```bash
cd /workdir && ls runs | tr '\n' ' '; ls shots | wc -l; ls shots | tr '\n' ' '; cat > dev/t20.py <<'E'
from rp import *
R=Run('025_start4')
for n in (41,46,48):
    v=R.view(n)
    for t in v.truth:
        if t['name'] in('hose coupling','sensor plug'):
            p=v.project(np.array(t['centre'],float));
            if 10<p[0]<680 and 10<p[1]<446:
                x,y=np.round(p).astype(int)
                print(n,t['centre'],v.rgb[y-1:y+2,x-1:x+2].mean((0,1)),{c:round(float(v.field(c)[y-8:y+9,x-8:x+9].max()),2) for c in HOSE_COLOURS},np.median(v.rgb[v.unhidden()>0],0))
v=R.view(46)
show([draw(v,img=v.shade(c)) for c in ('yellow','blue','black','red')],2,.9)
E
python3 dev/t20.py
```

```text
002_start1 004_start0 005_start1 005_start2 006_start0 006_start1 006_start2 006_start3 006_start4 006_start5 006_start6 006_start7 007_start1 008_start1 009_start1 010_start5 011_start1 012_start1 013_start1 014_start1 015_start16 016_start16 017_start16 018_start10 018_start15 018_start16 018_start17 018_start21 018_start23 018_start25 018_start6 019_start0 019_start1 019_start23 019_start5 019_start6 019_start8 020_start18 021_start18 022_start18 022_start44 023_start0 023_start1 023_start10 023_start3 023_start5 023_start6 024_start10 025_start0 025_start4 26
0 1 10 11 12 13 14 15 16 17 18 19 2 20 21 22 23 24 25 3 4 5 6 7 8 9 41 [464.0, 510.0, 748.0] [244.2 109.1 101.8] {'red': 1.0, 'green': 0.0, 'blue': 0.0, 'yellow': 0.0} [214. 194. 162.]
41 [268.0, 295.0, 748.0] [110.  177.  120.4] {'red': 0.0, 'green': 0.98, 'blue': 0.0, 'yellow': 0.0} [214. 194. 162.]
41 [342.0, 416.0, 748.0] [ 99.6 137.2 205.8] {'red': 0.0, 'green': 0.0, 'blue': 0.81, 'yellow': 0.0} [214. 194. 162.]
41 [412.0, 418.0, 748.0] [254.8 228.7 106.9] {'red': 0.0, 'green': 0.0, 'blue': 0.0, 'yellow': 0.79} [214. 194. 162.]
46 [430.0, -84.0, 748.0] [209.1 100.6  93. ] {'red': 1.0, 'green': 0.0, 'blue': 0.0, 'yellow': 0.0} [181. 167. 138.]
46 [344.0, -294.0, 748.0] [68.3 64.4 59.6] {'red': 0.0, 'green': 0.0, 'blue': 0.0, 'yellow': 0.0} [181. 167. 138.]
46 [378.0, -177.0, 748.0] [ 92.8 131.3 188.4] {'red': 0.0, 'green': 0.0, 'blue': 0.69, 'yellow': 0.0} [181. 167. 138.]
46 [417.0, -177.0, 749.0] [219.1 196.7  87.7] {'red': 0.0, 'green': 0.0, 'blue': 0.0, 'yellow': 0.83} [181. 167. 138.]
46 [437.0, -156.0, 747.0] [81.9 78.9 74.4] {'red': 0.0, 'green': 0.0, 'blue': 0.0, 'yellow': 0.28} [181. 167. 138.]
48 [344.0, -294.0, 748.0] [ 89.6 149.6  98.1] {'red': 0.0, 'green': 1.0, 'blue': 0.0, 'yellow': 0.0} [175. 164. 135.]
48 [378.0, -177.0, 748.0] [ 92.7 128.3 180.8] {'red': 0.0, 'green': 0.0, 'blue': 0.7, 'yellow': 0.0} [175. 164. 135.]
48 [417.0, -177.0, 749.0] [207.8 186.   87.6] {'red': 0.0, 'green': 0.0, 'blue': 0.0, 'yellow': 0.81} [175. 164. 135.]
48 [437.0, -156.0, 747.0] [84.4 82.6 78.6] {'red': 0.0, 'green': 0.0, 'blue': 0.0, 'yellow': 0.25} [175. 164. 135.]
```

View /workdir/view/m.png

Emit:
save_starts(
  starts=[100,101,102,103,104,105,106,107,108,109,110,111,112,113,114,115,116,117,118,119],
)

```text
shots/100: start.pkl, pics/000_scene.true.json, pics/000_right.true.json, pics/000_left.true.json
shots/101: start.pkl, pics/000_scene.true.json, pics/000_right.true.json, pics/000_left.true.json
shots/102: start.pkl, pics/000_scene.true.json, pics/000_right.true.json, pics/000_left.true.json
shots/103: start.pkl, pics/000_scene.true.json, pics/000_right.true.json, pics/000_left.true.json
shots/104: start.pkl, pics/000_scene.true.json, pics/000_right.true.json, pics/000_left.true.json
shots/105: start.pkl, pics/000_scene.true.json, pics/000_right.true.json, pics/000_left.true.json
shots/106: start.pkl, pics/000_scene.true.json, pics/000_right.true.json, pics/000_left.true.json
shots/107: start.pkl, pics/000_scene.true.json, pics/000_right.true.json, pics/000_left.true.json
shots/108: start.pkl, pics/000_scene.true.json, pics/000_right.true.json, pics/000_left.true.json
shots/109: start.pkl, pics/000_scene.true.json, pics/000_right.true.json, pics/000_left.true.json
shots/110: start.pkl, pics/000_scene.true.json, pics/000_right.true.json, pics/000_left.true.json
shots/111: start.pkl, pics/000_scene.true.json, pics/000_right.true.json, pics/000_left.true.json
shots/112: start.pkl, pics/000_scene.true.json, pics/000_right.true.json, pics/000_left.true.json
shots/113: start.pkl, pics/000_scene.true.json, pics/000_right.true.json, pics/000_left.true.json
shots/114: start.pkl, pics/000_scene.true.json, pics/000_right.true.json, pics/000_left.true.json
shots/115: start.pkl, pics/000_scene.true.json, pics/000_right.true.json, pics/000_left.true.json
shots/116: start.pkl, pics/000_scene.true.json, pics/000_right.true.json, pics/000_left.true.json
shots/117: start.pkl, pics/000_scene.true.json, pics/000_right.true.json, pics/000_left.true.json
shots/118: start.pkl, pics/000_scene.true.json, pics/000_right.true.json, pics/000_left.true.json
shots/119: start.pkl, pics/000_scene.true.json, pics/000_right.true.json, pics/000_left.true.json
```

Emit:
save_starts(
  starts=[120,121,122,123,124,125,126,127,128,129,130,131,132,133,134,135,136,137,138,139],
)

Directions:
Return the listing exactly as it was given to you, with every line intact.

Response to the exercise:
```bash
cd /workdir && ls runs | tr '\n' ' '; ls shots | wc -l; ls shots | tr '\n' ' '; cat > dev/t20.py <<'E'
from rp import *
R=Run('025_start4')
for n in (41,46,48):
    v=R.view(n)
    for t in v.truth:
        if t['name'] in('hose coupling','sensor plug'):
            p=v.project(np.array(t['centre'],float));
            if 10<p[0]<680 and 10<p[1]<446:
                x,y=np.round(p).astype(int)
                print(n,t['centre'],v.rgb[y-1:y+2,x-1:x+2].mean((0,1)),{c:round(float(v.field(c)[y-8:y+9,x-8:x+9].max()),2) for c in HOSE_COLOURS},np.median(v.rgb[v.unhidden()>0],0))
v=R.view(46)
show([draw(v,img=v.shade(c)) for c in ('yellow','blue','black','red')],2,.9)
E
python3 dev/t20.py
```

```text
002_start1 004_start0 005_start1 005_start2 006_start0 006_start1 006_start2 006_start3 006_start4 006_start5 006_start6 006_start7 007_start1 008_start1 009_start1 010_start5 011_start1 012_start1 013_start1 014_start1 015_start16 016_start16 017_start16 018_start10 018_start15 018_start16 018_start17 018_start21 018_start23 018_start25 018_start6 019_start0 019_start1 019_start23 019_start5 019_start6 019_start8 020_start18 021_start18 022_start18 022_start44 023_start0 023_start1 023_start10 023_start3 023_start5 023_start6 024_start10 025_start0 025_start4 26
0 1 10 11 12 13 14 15 16 17 18 19 2 20 21 22 23 24 25 3 4 5 6 7 8 9 41 [464.0, 510.0, 748.0] [244.2 109.1 101.8] {'red': 1.0, 'green': 0.0, 'blue': 0.0, 'yellow': 0.0} [214. 194. 162.]
41 [268.0, 295.0, 748.0] [110.  177.  120.4] {'red': 0.0, 'green': 0.98, 'blue': 0.0, 'yellow': 0.0} [214. 194. 162.]
41 [342.0, 416.0, 748.0] [ 99.6 137.2 205.8] {'red': 0.0, 'green': 0.0, 'blue': 0.81, 'yellow': 0.0} [214. 194. 162.]
41 [412.0, 418.0, 748.0] [254.8 228.7 106.9] {'red': 0.0, 'green': 0.0, 'blue': 0.0, 'yellow': 0.79} [214. 194. 162.]
46 [430.0, -84.0, 748.0] [209.1 100.6  93. ] {'red': 1.0, 'green': 0.0, 'blue': 0.0, 'yellow': 0.0} [181. 167. 138.]
46 [344.0, -294.0, 748.0] [68.3 64.4 59.6] {'red': 0.0, 'green': 0.0, 'blue': 0.0, 'yellow': 0.0} [181. 167. 138.]
46 [378.0, -177.0, 748.0] [ 92.8 131.3 188.4] {'red': 0.0, 'green': 0.0, 'blue': 0.69, 'yellow': 0.0} [181. 167. 138.]
46 [417.0, -177.0, 749.0] [219.1 196.7  87.7] {'red': 0.0, 'green': 0.0, 'blue': 0.0, 'yellow': 0.83} [181. 167. 138.]
46 [437.0, -156.0, 747.0] [81.9 78.9 74.4] {'red': 0.0, 'green': 0.0, 'blue': 0.0, 'yellow': 0.28} [181. 167. 138.]
48 [344.0, -294.0, 748.0] [ 89.6 149.6  98.1] {'red': 0.0, 'green': 1.0, 'blue': 0.0, 'yellow': 0.0} [175. 164. 135.]
48 [378.0, -177.0, 748.0] [ 92.7 128.3 180.8] {'red': 0.0, 'green': 0.0, 'blue': 0.7, 'yellow': 0.0} [175. 164. 135.]
48 [417.0, -177.0, 749.0] [207.8 186.   87.6] {'red': 0.0, 'green': 0.0, 'blue': 0.0, 'yellow': 0.81} [175. 164. 135.]
48 [437.0, -156.0, 747.0] [84.4 82.6 78.6] {'red': 0.0, 'green': 0.0, 'blue': 0.0, 'yellow': 0.25} [175. 164. 135.]
```

View /workdir/view/m.png

Emit:
save_starts(
  starts=[100,101,102,103,104,105,106,107,108,109,110,111,112,113,114,115,116,117,118,119],
)

```text
shots/100: start.pkl, pics/000_scene.true.json, pics/000_right.true.json, pics/000_left.true.json
shots/101: start.pkl, pics/000_scene.true.json, pics/000_right.true.json, pics/000_left.true.json
shots/102: start.pkl, pics/000_scene.true.json, pics/000_right.true.json, pics/000_left.true.json
shots/103: start.pkl, pics/000_scene.true.json, pics/000_right.true.json, pics/000_left.true.json
shots/104: start.pkl, pics/000_scene.true.json, pics/000_right.true.json, pics/000_left.true.json
shots/105: start.pkl, pics/000_scene.true.json, pics/000_right.true.json, pics/000_left.true.json
shots/106: start.pkl, pics/000_scene.true.json, pics/000_right.true.json, pics/000_left.true.json
shots/107: start.pkl, pics/000_scene.true.json, pics/000_right.true.json, pics/000_left.true.json
shots/108: start.pkl, pics/000_scene.true.json, pics/000_right.true.json, pics/000_left.true.json
shots/109: start.pkl, pics/000_scene.true.json, pics/000_right.true.json, pics/000_left.true.json
shots/110: start.pkl, pics/000_scene.true.json, pics/000_right.true.json, pics/000_left.true.json
shots/111: start.pkl, pics/000_scene.true.json, pics/000_right.true.json, pics/000_left.true.json
shots/112: start.pkl, pics/000_scene.true.json, pics/000_right.true.json, pics/000_left.true.json
shots/113: start.pkl, pics/000_scene.true.json, pics/000_right.true.json, pics/000_left.true.json
shots/114: start.pkl, pics/000_scene.true.json, pics/000_right.true.json, pics/000_left.true.json
shots/115: start.pkl, pics/000_scene.true.json, pics/000_right.true.json, pics/000_left.true.json
shots/116: start.pkl, pics/000_scene.true.json, pics/000_right.true.json, pics/000_left.true.json
shots/117: start.pkl, pics/000_scene.true.json, pics/000_right.true.json, pics/000_left.true.json
shots/118: start.pkl, pics/000_scene.true.json, pics/000_right.true.json, pics/000_left.true.json
shots/119: start.pkl, pics/000_scene.true.json, pics/000_right.true.json, pics/000_left.true.json
```

Emit:
save_starts(
  starts=[120,121,122,123,124,125,126,127,128,129,130,131,132,133,134,135,136,137,138,139],
)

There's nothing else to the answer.